Rente de rareté. Sur la période 2005-2006, " le prix du marché continental s’est établi en moyenne à 50-55 euros par mégawattheure ", selon Dominique Finon et Jean-Michel Glachant, soit " très au-dessus du coût complet d’une centrale nucléaire française construite dans les conditions antérieures (35 euros par mégawattheure environ) ". Il s’ensuit qu’EDF, qui possède les centrales nucléaires françaises, encaisse un supplément de revenu, ce qu’on appelle une rente de rareté*, sur ses ventes au prix de marché en France et à l’étranger. Comme l’écrasante majorité des entreprises et des particuliers français ont choisi pour l’instant de conserver le tarif régulé ou bien de revenir à un tarif protégé (le " tarif de retour "), seules 10 % des ventes en France s’effectuent à prix de marché ; la rente de rareté n’atteindrait donc " que " 300 millions d’euros. " Si, par curiosité, on cherchait à calculer (...) le montant de ce que serait la rente du nucléaire existant dans une situation où les tarifs réglementés auraient été supprimés, le montant serait de l’ordre de 3 milliards d’euros sur les ventes en France et 1,6 milliard d’euros pour la vente à l’étranger ", notent les deux chercheurs. La disparition des tarifs réglementés étant prévue pour 2010, les actionnaires d’EDF peuvent déjà se frotter les mains.

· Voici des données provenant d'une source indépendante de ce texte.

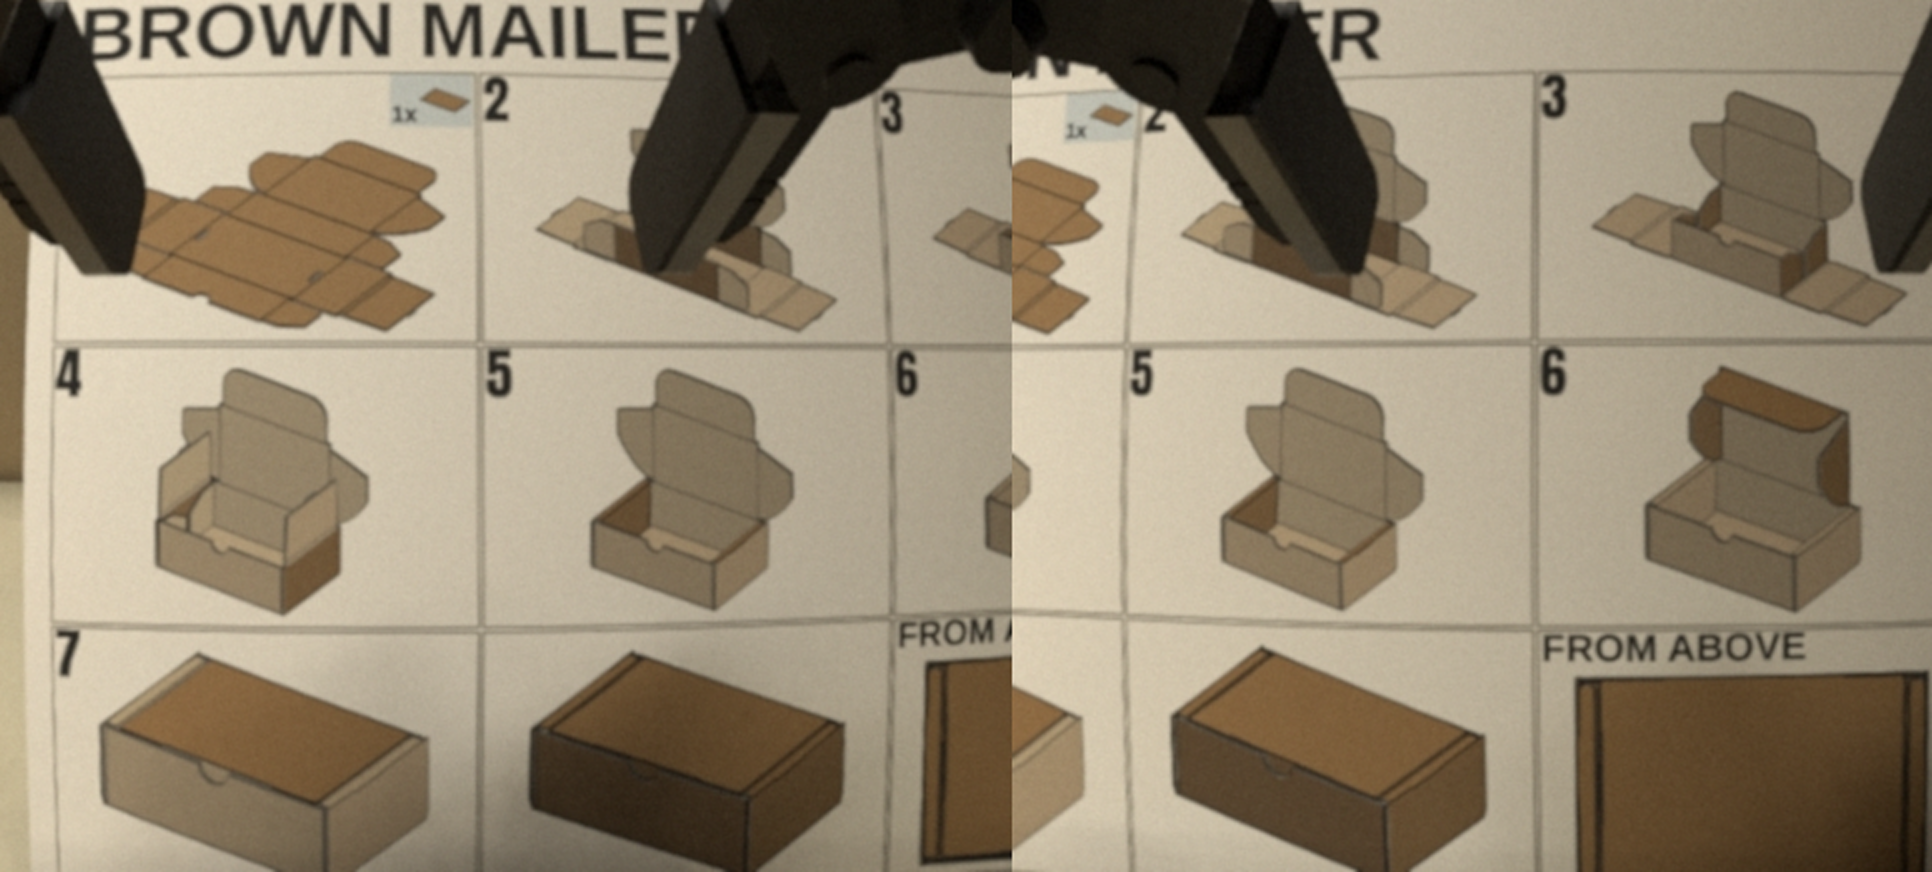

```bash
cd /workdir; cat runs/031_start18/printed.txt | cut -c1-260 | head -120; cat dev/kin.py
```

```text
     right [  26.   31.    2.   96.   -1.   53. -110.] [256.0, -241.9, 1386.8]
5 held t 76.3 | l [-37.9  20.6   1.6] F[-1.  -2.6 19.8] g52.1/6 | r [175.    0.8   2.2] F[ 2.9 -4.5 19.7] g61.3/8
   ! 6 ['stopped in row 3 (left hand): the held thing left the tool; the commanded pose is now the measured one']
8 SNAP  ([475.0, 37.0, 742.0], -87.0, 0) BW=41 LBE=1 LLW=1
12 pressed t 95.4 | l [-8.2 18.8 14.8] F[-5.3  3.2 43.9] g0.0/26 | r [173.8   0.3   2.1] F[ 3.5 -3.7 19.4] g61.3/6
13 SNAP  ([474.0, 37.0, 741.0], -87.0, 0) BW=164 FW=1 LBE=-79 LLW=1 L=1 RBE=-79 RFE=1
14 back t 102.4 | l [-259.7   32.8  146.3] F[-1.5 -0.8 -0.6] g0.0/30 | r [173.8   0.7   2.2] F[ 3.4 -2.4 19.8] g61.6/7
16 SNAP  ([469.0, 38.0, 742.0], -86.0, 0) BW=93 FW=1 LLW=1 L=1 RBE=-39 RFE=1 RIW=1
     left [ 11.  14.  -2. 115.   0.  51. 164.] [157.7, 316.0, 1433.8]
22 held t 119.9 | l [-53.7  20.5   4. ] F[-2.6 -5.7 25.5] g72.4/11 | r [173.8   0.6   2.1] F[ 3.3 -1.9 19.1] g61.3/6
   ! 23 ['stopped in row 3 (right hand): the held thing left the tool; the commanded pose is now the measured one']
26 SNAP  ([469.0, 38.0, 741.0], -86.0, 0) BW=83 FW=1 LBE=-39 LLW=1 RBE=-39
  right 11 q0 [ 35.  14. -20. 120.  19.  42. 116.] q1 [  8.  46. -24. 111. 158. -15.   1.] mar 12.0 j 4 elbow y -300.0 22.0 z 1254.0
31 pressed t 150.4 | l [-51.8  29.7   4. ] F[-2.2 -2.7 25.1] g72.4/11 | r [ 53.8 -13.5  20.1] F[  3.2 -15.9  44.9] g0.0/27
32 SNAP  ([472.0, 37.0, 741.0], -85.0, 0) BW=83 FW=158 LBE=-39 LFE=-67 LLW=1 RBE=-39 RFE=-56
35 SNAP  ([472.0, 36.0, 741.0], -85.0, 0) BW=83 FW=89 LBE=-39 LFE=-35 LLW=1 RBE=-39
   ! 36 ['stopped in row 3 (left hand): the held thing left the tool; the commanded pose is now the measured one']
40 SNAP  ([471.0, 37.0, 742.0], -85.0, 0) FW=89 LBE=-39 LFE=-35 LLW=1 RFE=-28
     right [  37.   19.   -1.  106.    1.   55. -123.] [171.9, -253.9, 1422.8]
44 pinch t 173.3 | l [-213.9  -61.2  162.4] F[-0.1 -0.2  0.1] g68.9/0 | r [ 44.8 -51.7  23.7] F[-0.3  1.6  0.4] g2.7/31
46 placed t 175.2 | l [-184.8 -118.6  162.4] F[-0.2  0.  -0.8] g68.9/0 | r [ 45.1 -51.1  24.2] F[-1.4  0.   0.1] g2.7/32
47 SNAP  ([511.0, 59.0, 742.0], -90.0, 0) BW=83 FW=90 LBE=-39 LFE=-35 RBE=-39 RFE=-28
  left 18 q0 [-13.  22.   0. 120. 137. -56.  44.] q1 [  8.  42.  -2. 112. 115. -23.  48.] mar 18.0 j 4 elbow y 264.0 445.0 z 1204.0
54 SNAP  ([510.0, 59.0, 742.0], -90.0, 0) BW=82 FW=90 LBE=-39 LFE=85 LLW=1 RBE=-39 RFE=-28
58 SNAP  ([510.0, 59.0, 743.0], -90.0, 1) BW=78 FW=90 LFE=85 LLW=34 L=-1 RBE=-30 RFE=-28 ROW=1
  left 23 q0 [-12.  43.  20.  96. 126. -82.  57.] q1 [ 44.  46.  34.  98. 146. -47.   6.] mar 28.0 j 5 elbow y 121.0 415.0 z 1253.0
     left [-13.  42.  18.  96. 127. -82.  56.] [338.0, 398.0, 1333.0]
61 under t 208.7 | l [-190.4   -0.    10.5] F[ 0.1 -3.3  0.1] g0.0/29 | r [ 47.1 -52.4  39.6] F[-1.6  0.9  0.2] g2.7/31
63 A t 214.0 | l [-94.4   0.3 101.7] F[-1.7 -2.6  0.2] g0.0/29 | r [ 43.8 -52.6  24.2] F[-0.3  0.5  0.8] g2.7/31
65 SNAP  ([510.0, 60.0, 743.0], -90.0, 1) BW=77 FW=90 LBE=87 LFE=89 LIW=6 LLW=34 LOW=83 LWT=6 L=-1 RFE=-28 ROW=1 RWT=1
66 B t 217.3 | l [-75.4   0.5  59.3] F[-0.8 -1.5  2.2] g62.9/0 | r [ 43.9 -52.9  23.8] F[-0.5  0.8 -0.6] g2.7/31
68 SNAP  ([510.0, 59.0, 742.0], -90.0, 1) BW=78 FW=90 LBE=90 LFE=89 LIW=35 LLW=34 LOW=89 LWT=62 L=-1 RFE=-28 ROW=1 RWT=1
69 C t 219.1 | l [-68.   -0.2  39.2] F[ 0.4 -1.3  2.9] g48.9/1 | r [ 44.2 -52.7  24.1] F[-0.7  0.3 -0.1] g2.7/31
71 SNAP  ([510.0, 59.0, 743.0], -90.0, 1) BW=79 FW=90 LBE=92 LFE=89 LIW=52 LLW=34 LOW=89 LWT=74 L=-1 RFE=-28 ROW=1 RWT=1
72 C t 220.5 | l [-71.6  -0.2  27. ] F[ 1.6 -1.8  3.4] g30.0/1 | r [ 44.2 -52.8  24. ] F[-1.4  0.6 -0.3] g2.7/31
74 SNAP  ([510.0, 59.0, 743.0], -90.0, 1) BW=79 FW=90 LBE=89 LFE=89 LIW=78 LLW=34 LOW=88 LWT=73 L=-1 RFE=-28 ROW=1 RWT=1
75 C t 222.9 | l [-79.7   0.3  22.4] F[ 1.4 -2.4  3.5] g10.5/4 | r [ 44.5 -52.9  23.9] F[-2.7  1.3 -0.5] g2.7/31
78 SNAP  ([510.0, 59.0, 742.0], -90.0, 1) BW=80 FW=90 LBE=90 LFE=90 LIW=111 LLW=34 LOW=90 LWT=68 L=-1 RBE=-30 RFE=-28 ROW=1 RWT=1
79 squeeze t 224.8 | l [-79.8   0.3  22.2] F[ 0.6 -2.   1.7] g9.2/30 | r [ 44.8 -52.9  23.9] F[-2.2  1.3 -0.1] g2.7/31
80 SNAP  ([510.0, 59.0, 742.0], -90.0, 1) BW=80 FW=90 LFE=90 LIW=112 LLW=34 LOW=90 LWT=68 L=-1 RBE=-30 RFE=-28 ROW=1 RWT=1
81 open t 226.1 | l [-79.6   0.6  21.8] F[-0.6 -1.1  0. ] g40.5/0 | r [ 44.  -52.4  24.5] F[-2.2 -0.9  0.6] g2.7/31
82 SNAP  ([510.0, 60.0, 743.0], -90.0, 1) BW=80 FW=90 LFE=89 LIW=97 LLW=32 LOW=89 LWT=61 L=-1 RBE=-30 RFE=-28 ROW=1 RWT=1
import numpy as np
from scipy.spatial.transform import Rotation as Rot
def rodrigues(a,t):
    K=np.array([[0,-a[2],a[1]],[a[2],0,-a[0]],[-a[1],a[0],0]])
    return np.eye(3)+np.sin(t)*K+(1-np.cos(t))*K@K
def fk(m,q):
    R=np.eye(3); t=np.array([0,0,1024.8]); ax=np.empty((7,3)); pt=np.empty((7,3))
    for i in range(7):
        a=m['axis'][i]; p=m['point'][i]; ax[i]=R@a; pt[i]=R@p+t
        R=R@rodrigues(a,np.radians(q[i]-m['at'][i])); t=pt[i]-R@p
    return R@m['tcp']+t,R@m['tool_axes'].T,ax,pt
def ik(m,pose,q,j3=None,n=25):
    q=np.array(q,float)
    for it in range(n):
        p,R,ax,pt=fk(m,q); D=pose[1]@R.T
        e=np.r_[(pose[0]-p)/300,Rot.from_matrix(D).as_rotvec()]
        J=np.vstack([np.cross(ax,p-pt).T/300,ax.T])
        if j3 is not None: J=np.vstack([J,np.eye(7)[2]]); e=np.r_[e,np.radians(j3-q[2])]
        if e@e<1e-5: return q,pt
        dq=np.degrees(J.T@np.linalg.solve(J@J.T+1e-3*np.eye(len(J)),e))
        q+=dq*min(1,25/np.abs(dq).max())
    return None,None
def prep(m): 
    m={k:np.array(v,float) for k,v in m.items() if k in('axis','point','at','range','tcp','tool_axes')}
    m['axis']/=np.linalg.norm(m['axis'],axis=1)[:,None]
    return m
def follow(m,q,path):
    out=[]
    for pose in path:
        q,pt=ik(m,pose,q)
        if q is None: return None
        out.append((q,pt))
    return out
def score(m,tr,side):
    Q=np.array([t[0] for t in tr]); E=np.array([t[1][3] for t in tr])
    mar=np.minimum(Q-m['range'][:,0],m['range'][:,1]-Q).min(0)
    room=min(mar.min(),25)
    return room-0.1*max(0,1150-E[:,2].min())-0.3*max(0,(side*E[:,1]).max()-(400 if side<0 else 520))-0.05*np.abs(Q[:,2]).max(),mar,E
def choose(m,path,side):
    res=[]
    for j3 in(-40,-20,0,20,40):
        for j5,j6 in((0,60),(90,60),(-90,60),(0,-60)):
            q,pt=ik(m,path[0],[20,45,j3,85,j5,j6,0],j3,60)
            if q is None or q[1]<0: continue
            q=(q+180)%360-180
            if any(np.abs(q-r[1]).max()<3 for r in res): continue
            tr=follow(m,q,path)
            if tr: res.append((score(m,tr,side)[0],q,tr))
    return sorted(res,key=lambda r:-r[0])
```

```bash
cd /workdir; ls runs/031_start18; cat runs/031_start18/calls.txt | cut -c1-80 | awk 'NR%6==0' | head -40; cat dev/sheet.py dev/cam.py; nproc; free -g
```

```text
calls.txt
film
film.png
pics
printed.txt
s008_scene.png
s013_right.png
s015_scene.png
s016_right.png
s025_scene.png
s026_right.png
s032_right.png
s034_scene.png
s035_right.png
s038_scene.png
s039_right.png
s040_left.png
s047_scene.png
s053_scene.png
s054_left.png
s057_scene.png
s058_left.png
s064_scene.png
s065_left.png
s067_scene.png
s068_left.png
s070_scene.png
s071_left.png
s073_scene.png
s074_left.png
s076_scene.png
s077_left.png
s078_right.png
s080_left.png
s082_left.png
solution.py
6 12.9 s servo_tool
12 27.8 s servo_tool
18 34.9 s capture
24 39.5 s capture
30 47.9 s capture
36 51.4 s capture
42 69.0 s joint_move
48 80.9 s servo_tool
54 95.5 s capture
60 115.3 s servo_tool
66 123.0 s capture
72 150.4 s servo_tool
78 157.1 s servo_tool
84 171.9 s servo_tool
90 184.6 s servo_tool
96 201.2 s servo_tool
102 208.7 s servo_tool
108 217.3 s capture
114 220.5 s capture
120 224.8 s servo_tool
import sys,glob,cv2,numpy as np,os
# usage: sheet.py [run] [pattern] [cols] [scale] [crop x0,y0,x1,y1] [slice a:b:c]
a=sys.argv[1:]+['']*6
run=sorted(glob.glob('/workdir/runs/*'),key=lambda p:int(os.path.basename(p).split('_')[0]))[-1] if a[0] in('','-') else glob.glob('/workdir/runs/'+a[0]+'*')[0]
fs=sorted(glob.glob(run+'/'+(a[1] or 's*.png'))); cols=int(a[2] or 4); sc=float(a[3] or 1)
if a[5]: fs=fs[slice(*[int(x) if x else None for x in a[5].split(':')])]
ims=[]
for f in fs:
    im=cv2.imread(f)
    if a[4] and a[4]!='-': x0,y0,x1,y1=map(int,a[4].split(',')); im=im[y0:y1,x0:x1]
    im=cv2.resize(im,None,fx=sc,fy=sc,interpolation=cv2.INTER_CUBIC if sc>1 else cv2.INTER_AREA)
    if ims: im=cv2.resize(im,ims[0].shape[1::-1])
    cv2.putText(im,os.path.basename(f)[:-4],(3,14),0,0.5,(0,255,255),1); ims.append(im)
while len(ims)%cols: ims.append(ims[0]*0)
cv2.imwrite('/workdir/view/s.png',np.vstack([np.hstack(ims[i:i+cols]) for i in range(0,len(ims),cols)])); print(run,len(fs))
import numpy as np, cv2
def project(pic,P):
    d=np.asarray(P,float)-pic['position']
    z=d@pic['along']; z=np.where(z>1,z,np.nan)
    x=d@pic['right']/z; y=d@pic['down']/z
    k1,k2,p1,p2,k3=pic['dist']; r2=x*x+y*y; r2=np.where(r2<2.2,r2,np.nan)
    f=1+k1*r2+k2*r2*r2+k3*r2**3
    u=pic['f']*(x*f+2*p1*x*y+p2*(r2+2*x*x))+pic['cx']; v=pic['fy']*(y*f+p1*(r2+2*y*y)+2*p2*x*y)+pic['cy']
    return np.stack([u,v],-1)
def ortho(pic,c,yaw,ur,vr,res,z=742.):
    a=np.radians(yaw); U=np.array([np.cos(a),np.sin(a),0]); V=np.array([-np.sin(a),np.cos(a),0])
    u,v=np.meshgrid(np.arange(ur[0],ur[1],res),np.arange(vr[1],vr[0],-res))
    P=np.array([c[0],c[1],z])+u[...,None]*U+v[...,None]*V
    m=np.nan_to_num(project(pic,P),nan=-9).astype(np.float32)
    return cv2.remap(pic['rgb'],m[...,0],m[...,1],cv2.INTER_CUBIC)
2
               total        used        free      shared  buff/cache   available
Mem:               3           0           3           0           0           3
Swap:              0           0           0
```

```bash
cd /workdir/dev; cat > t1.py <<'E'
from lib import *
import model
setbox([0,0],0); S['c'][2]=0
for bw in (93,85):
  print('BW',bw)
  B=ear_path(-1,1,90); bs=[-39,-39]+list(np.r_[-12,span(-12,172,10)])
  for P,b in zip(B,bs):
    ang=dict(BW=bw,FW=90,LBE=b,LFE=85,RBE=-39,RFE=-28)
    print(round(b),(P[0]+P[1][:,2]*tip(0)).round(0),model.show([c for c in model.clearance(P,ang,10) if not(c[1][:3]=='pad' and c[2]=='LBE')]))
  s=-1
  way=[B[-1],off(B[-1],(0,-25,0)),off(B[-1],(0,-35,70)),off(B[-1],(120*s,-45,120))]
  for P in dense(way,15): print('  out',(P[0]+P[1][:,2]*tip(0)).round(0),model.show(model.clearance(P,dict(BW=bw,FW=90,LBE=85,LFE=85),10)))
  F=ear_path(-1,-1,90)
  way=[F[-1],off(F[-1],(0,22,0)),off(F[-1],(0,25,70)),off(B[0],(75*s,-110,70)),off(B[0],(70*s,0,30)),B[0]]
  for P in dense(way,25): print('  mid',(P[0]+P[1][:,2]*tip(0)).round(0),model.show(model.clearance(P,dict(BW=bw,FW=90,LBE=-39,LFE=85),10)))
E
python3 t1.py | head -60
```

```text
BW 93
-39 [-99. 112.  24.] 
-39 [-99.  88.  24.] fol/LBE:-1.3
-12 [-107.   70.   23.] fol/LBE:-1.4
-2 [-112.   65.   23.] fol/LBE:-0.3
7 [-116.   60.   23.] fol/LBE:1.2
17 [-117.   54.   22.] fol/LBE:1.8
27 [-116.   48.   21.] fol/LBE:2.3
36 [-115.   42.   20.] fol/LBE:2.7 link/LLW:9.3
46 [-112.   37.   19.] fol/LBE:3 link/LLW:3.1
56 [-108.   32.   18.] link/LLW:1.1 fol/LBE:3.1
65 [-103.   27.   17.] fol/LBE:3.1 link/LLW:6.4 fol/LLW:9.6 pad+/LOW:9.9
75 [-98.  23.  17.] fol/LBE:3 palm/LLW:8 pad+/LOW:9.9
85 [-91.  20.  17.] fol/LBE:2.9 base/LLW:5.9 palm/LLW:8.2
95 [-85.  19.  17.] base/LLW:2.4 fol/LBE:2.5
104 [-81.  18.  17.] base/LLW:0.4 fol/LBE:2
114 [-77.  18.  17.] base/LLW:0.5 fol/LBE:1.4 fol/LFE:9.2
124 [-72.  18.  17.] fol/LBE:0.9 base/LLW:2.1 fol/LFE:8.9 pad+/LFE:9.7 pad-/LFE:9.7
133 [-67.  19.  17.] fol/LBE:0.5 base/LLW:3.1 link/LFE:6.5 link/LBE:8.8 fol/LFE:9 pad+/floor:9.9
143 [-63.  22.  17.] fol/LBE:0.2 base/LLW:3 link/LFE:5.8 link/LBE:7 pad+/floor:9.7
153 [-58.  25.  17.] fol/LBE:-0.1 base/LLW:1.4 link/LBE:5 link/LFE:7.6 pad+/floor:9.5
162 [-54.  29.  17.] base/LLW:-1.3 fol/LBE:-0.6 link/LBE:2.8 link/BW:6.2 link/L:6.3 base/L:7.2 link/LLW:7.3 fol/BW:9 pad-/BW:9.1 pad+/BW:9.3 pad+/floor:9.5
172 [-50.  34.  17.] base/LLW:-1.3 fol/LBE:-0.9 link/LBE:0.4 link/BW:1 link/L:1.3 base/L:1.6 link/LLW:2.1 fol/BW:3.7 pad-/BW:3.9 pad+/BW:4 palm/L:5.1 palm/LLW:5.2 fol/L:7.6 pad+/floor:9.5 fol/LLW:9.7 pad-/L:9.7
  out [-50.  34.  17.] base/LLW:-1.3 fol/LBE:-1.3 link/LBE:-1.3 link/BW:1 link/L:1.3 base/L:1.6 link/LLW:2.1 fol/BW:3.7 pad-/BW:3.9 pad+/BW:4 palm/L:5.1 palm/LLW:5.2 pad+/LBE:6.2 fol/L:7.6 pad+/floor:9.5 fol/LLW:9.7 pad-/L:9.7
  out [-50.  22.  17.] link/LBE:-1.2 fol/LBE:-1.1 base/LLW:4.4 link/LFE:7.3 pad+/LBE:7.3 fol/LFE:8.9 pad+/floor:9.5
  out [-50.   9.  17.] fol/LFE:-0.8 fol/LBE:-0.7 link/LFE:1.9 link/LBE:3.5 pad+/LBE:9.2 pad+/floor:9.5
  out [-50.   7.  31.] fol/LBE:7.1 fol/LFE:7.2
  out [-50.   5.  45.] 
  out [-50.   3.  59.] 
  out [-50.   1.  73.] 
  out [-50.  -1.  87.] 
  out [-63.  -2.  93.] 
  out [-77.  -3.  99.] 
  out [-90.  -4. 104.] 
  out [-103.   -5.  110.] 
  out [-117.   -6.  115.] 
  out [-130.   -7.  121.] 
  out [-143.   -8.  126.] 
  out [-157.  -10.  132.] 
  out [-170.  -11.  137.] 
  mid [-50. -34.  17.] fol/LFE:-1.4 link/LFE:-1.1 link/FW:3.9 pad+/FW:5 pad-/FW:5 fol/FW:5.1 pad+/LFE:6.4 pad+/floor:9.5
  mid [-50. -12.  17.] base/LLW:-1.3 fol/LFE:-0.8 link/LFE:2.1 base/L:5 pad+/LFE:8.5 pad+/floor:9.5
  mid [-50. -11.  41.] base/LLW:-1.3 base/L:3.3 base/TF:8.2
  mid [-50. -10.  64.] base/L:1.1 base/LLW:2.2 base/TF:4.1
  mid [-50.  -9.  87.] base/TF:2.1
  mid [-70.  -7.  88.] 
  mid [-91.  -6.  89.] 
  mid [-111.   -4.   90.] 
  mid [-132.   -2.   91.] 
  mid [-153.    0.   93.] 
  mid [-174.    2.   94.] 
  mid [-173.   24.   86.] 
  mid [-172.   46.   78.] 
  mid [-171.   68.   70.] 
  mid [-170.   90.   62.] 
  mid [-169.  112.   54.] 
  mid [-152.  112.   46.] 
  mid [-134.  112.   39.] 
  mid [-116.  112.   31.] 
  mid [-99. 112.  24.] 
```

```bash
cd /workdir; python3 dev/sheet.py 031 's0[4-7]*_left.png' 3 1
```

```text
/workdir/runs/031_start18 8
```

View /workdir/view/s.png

Prix moyen du mégawattheure, sur le marché Day-Ahead Auction (fourniture pour le lendemain) de Powernext, en euros

Que des perdants. Compte tenu du rejet dont le nucléaire fait l’objet dans l’opinion un peu partout en Europe, il y a peu de chances pour que beaucoup de nouvelles centrales voient le jour dans d’autres pays dans un avenir proche, ce qui tirerait les prix du marché vers le bas et réduirait la rente d’EDF. La libéralisation ne devrait donc faire que des perdants chez les consommateurs en France, ce qui la rend difficilement acceptable sur le plan politique. D’autant moins acceptable que les consommateurs français pouvaient légitimement espérer bénéficier des tarifs bas du nucléaire en contrepartie de leur acceptation depuis des décennies de cette technologie risquée et de son financement public massif.

Pour Dominique Finon et Jean-Michel Glachant, il faut donc chercher, pour des raisons d’équité, le moyen de réallouer la rente de rareté du nucléaire, par exemple en prévoyant une tranche universelle de fourniture à prix réglementés dans tous les contrats de vente aux ménages, comme cela existe en Italie ou en Californie. De quoi alimenter le débat.

* Rente de rareté

rente dont bénéficient les propriétaires d'un facteur rare sur un marché.